结果:252名参与者中有73名(29%)检测到病毒载量,58名(79%)参与者产生了测序数据。CRF02AG菌株占主导地位(46.5%),其次是亚型G(22.4%)。大多数患者(80%)有突变赋予耐药的非核苷逆转录酶抑制剂(NNRTIs)(67%),核苷逆转录酶抑制剂(55%),整合酶抑制剂(10%)和/或蛋白酶抑制剂(7%)用于佛得角,与2010-2011年进行的研究相比,显着增加。最常见的突变为M184V/I(43%),K103N/S(36%)和G190A/S(19%)。NNRTI耐药与年龄较小和暴露于两种或两种以上药物治疗方案有关。
结论:佛得角的HIV-1流行主要由CRF02_AG和G亚型驱动。对NNRTIs和/或NRTIs的耐药性非常普遍,对LPV/r和DTG的耐药性正在出现。我们的结果支持对病毒学失败患者使用基于DTG的一线ART和基于蛋白酶抑制剂的方案,但对LPV/r和DTG的新兴抵抗是一个令人担忧的问题。持续监测耐药性对于确保佛得角PWH的适当医疗保健至关重要。

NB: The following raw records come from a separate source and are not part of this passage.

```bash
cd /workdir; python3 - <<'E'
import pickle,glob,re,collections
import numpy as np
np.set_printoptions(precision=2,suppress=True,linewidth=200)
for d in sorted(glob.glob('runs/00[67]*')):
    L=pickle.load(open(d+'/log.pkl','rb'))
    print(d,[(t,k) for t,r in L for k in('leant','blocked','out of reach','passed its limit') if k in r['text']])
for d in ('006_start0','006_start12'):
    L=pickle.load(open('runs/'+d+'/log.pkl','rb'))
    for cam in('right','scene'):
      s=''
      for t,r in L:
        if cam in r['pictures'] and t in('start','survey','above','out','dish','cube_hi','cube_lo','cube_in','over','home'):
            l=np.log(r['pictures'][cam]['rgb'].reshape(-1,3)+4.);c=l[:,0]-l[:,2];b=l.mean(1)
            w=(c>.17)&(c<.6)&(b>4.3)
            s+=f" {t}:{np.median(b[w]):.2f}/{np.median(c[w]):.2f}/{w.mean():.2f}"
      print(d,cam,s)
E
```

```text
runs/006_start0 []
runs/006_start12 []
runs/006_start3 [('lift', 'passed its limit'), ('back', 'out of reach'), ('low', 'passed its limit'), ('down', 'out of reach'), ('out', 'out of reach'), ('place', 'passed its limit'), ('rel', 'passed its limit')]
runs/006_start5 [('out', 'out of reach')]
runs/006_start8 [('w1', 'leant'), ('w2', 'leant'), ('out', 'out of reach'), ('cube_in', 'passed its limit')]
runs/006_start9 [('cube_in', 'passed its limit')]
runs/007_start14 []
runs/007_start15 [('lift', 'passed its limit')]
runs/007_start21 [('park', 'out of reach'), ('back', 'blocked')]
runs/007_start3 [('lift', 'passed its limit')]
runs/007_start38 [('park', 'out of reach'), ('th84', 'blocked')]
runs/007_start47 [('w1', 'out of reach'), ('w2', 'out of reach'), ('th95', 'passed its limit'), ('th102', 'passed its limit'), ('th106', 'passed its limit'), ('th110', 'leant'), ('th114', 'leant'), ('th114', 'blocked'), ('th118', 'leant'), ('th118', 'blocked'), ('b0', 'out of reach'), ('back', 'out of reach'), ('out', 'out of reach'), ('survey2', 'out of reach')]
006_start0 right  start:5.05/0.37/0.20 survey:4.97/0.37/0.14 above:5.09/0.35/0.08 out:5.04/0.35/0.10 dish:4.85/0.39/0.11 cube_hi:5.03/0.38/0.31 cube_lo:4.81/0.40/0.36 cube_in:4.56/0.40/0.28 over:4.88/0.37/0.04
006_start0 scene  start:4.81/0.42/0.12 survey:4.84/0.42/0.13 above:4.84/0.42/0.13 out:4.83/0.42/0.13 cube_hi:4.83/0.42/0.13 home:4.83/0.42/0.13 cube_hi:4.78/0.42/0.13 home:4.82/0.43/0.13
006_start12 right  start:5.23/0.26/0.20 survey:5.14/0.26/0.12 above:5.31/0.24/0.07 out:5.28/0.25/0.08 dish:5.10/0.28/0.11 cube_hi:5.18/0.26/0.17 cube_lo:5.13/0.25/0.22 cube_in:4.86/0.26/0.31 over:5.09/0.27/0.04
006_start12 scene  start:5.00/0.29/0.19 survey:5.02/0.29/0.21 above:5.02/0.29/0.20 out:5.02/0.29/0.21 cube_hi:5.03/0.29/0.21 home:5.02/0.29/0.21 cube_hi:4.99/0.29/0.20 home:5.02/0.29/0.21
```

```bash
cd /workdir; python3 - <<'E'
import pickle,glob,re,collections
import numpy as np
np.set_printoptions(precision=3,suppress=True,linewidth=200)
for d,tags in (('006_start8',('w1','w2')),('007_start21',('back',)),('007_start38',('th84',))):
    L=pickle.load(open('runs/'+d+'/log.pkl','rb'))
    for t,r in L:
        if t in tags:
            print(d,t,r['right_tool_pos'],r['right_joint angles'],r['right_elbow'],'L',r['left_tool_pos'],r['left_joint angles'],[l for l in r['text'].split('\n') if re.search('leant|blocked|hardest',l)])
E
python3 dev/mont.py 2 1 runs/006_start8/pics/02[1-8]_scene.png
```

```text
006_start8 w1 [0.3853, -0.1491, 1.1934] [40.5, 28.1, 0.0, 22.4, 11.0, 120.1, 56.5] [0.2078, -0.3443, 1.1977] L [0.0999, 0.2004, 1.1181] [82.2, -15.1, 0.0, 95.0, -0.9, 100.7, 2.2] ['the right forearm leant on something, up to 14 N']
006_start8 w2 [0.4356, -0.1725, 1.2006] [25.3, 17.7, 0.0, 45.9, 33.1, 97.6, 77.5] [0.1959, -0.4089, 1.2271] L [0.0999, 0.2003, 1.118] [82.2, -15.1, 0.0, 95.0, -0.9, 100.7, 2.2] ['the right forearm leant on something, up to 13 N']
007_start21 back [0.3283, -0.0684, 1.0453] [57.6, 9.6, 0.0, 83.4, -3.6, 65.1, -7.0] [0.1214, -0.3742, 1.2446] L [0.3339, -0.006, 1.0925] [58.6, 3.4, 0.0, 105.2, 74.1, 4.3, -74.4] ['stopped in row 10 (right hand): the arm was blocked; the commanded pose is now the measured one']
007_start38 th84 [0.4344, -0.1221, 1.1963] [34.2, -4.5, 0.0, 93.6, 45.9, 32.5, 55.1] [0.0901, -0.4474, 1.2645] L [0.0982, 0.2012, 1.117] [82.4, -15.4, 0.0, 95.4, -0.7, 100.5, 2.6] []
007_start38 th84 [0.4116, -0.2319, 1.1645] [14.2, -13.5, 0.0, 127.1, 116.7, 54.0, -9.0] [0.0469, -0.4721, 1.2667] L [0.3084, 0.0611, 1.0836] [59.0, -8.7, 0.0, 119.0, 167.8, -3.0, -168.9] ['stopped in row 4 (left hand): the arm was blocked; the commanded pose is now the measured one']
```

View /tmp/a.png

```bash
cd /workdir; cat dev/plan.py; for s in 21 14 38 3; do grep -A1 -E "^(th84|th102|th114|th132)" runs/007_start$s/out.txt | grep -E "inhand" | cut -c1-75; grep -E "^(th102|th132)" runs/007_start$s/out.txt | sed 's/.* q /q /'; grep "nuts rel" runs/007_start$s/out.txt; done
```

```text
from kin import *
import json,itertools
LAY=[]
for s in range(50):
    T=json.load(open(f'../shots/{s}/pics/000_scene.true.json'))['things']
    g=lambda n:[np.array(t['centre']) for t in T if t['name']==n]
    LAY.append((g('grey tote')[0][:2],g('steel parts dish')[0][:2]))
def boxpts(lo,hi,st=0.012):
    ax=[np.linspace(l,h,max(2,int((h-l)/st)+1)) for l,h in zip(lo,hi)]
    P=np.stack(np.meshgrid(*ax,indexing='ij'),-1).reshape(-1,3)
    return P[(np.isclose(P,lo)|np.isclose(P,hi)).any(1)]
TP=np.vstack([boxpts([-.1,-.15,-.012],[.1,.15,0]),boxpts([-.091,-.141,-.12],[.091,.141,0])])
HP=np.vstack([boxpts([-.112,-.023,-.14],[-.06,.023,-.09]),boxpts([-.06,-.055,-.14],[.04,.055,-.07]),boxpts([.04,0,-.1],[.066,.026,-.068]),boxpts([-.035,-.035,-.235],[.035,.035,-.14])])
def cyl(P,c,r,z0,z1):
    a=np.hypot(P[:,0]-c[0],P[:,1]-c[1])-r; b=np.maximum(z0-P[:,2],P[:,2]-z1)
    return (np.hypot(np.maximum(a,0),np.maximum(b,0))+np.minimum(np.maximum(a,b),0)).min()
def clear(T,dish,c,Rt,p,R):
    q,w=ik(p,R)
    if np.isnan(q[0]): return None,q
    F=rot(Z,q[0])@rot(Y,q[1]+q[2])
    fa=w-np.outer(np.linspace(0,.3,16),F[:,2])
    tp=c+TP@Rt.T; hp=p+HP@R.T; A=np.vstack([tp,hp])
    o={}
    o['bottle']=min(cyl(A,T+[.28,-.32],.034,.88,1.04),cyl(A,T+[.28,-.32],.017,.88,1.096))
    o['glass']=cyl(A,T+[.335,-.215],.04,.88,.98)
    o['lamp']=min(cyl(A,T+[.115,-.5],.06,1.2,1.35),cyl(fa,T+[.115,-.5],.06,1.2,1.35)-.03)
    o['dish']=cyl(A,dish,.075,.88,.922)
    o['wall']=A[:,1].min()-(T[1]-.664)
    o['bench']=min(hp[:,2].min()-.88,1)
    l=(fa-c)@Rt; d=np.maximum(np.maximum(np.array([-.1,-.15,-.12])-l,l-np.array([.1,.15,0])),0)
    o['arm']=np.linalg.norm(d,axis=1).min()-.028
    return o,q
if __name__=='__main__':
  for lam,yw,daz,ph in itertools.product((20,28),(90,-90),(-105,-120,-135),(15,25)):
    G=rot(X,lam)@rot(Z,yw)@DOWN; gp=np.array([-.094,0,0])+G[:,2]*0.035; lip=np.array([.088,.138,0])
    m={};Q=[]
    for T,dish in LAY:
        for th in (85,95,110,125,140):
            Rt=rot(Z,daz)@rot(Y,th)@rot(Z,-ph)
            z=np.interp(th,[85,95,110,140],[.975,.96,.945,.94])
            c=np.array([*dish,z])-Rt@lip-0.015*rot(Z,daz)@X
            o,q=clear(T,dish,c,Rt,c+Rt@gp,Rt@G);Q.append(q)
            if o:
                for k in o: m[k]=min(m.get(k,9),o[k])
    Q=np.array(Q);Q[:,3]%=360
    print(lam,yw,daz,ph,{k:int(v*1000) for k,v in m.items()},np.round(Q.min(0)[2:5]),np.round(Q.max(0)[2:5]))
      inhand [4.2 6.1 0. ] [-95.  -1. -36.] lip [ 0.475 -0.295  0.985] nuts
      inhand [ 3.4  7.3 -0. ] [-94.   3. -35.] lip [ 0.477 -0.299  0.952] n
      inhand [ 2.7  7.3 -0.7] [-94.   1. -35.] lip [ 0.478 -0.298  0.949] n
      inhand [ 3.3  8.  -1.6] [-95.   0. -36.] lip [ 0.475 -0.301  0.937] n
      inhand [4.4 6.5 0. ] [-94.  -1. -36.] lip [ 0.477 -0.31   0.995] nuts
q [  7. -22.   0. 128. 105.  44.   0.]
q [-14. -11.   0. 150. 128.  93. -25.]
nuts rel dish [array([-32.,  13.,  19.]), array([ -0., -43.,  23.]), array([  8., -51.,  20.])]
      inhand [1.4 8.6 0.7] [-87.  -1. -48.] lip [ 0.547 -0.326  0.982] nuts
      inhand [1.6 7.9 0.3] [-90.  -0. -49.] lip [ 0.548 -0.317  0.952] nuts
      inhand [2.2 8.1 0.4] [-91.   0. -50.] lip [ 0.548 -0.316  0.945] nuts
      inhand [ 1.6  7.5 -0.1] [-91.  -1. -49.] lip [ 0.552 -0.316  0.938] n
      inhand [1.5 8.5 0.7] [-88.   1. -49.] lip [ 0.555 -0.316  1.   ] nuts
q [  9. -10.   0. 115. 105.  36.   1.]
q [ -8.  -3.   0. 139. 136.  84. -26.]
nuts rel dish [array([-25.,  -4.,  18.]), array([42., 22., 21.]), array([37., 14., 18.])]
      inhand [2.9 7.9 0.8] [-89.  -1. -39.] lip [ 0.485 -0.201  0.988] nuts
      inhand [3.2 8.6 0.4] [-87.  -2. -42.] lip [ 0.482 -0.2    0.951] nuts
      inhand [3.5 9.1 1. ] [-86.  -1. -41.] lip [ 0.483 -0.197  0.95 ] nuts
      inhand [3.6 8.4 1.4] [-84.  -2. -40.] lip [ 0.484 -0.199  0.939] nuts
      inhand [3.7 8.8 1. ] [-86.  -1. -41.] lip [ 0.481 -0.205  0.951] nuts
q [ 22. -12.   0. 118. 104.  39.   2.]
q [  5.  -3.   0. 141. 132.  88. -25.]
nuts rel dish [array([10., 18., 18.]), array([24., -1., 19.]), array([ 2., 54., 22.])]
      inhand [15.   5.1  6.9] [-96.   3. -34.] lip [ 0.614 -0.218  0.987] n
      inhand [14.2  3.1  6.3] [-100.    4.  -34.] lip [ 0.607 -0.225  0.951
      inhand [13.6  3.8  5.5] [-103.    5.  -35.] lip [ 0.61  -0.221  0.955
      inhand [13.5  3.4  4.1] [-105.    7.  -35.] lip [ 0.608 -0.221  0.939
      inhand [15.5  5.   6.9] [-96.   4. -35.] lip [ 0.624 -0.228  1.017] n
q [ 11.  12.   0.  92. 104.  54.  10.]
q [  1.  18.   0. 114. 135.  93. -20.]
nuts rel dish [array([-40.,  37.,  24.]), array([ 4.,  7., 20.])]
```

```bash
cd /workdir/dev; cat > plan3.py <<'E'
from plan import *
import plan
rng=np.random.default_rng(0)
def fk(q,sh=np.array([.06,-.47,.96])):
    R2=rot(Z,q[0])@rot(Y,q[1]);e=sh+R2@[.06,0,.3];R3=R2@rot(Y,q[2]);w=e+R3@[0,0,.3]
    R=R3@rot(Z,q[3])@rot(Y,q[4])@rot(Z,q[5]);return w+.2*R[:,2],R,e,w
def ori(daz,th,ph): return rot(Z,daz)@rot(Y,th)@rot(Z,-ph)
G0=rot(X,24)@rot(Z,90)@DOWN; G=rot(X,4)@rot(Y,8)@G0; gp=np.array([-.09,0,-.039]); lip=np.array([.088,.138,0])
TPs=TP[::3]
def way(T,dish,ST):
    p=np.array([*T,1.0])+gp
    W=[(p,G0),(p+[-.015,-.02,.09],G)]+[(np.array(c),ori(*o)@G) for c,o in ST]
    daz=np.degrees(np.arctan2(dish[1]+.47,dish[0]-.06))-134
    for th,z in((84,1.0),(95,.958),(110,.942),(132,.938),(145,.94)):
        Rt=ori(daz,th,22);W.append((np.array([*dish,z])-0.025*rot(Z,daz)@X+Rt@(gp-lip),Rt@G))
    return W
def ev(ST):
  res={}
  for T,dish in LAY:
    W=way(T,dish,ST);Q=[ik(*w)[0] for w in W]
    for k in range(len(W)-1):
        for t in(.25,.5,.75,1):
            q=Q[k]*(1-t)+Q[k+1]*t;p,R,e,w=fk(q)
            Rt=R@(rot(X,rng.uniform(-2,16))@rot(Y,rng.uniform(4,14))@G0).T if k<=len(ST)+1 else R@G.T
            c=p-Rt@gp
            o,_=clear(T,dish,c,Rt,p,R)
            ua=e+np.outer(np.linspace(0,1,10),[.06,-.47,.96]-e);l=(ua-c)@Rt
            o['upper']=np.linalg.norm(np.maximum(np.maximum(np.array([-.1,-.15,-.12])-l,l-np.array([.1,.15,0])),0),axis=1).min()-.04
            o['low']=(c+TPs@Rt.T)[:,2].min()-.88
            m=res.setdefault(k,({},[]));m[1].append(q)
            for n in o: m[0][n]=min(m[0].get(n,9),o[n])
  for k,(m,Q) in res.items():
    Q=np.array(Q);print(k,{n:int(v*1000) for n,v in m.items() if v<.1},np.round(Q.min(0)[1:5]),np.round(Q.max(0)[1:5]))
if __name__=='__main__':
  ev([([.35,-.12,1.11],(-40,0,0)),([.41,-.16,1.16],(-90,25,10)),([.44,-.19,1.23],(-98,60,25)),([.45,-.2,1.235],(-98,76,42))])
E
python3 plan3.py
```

方法:2019年1月至2021年12月在圣地亚哥和圣维恩特岛的24个卫生中心进行的横断面研究。
方法:在具有可检测病毒载量的个体中对HIV-1pol基因进行测序。通过系统发育分析确定HIV-1遗传多样性。使用Stanford算法估计耐药突变模式和耐药表型。
结果:252名参与者中有73名(29%)检测到病毒载量,58名(79%)参与者产生了测序数据。CRF02AG菌株占主导地位(46.5%),其次是亚型G(22.4%)。大多数患者(80%)有突变赋予耐药的非核苷逆转录酶抑制剂(NNRTIs)(67%),核苷逆转录酶抑制剂(55%),整合酶抑制剂(10%)和/或蛋白酶抑制剂(7%)用于佛得角,与2010-2011年进行的研究相比,显着增加。最常见的突变为M184V/I(43%),K103N/S(36%)和G190A/S(19%)。NNRTI耐药与年龄较小和暴露于两种或两种以上药物治疗方案有关。
结论:佛得角的HIV-1流行主要由CRF02_AG和G亚型驱动。对NNRTIs和/或NRTIs的耐药性非常普遍,对LPV/r和DTG的耐药性正在出现。我们的结果支持对病毒学失败患者使用基于DTG的一线ART和基于蛋白酶抑制剂的方案,但对LPV/r和DTG的新兴抵抗是一个令人担忧的问题。持续监测耐药性对于确保佛得角PWH的适当医疗保健至关重要。